In any case, Otha Ellas McDaniel had a new name and the title of a new song, whose lyrics began, "Bo Diddley bought his babe a diamond ring." "Bo Diddley" became the A side of his first single, in 1955, on the Checker label, a subsidiary of Chess. It reached No. 2 on the Billboard chart.

As his fame rose, his personal life grew complicated. His first marriage, at the age of 18, to Louise Woolingham, lasted less than a year. His second marriage, in 1949, to Ethel "Tootsie" Smith, unraveled in the late 1950s. He then moved from Chicago to Washington, settling in the Mount Pleasant district, where he built a studio in his home.

Separated from his wife, he was performing in Birmingham, Ala., when, backstage, he met a young door-to-door magazine saleswoman named Kay Reynolds, a fan, who was 15 and white. They moved in together in short order and were soon married, in spite of Southern taboos and laws against racial intermarriage.

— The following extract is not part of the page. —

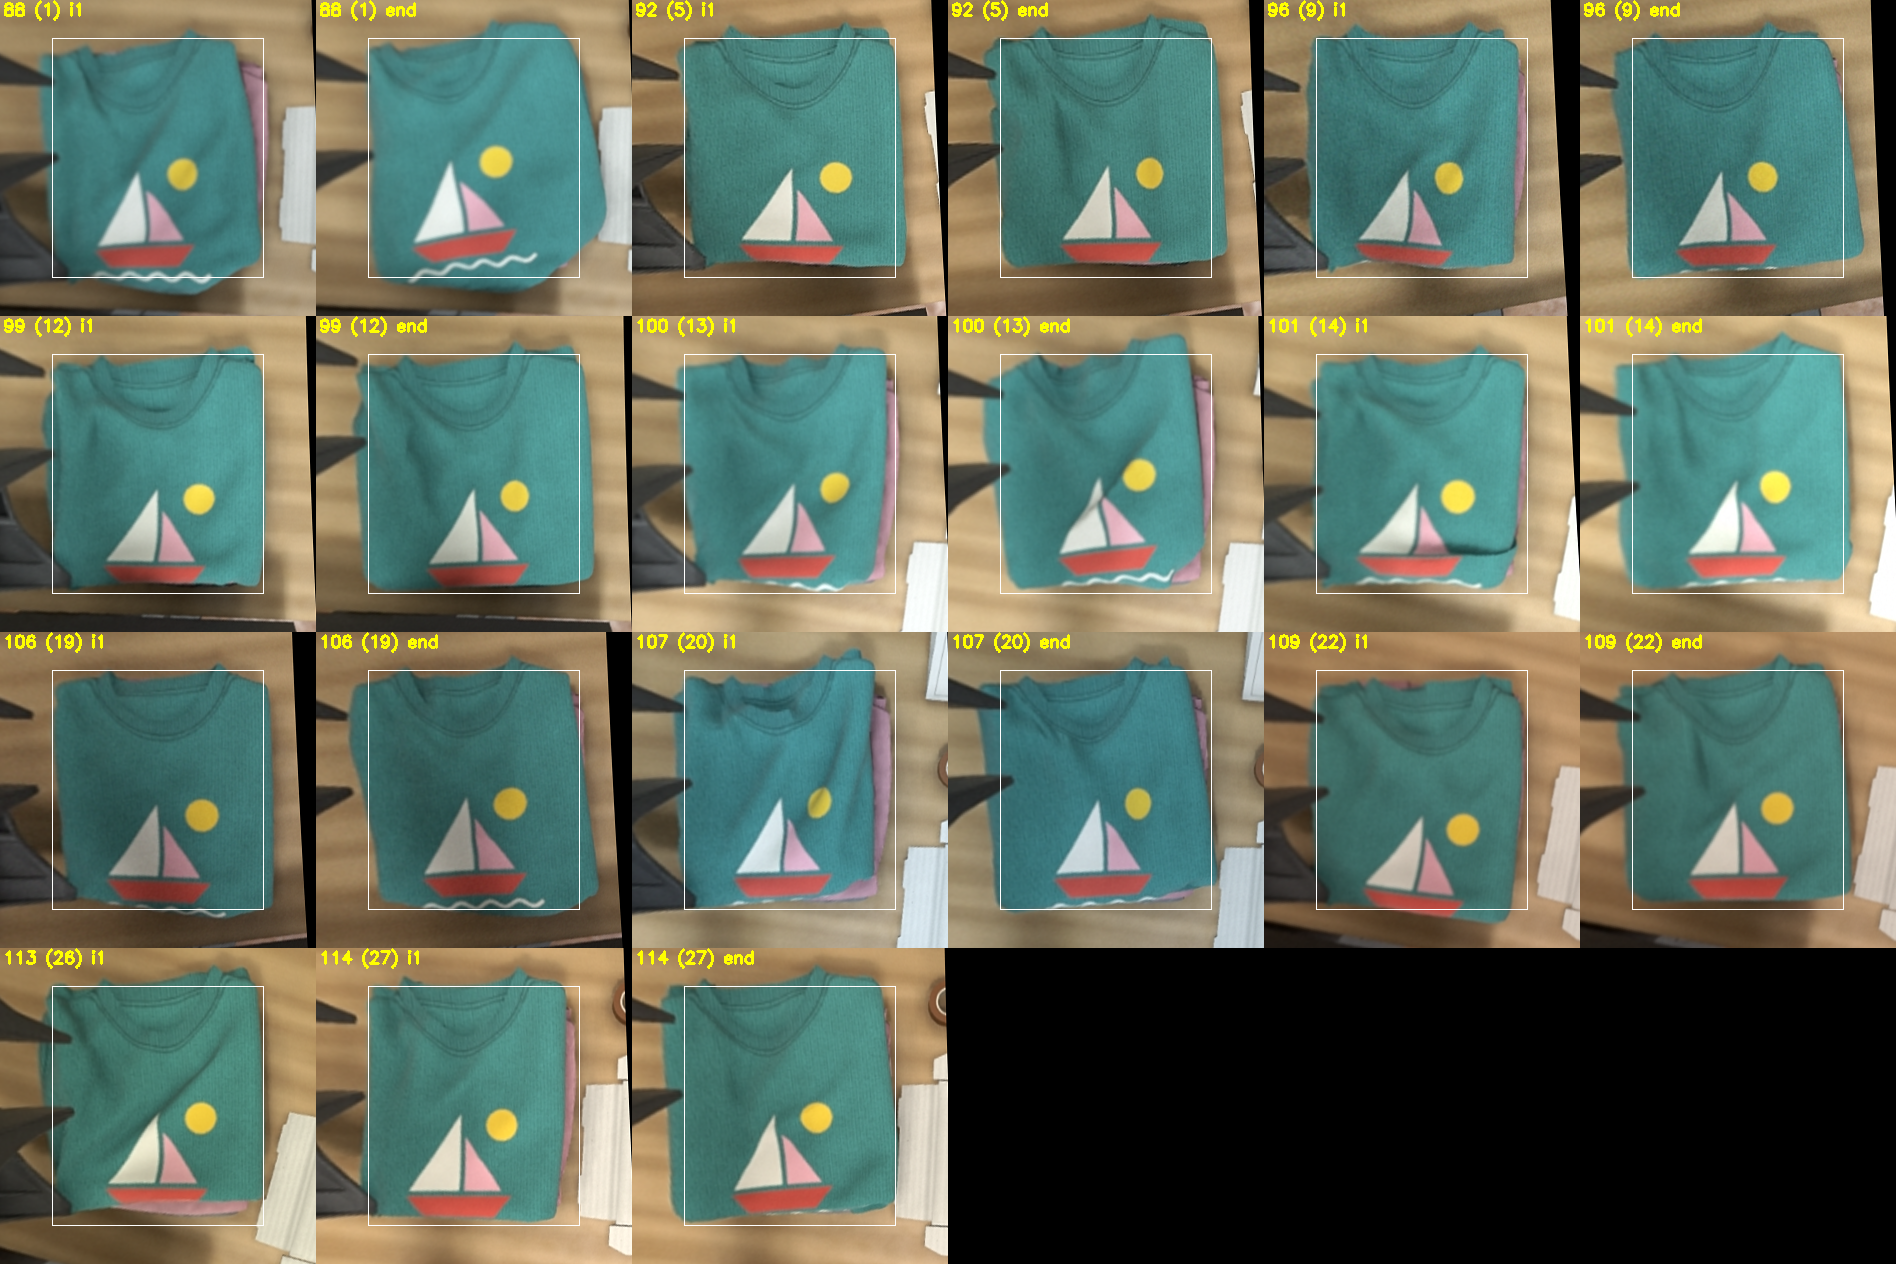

During the late 1950s, Mr. Diddley's band featured a female guitarist, Peggy Jones (stage-named Lady Bo), at a time when there were scarcely any women in rock. She was replaced by Norma Jean Wofford, whom Mr. Diddley called the Duchess. He pretended she was his sister, he said, to be in a better position to protect her on the road.

Since the early '80s, Mr. Diddley had lived in Archer, Fla., near Gainesville, owning 76 acres and a recording studio. His passions were fishing and old cars, including a 1969 purple Cadillac hearse. In 1992, he married Sylia Paiz, who became his fourth wife.

His survivors also include his children, Evelyn Kelly, Ellas A. McDaniel, Tammi D. McDaniel and Terri Lynn McDaniel, as well as 15 grandchildren, 15 great-grandchildren and three great-great-grandchildren.

Mr. Diddley attributed his longevity to abstinence from drugs and drinking, but in recent years he had suffered from diabetes. After a concert in Iowa on May 13, he had a stroke. Last Aug. 28, he suffered a heart attack in Gainesville and was hospitalized.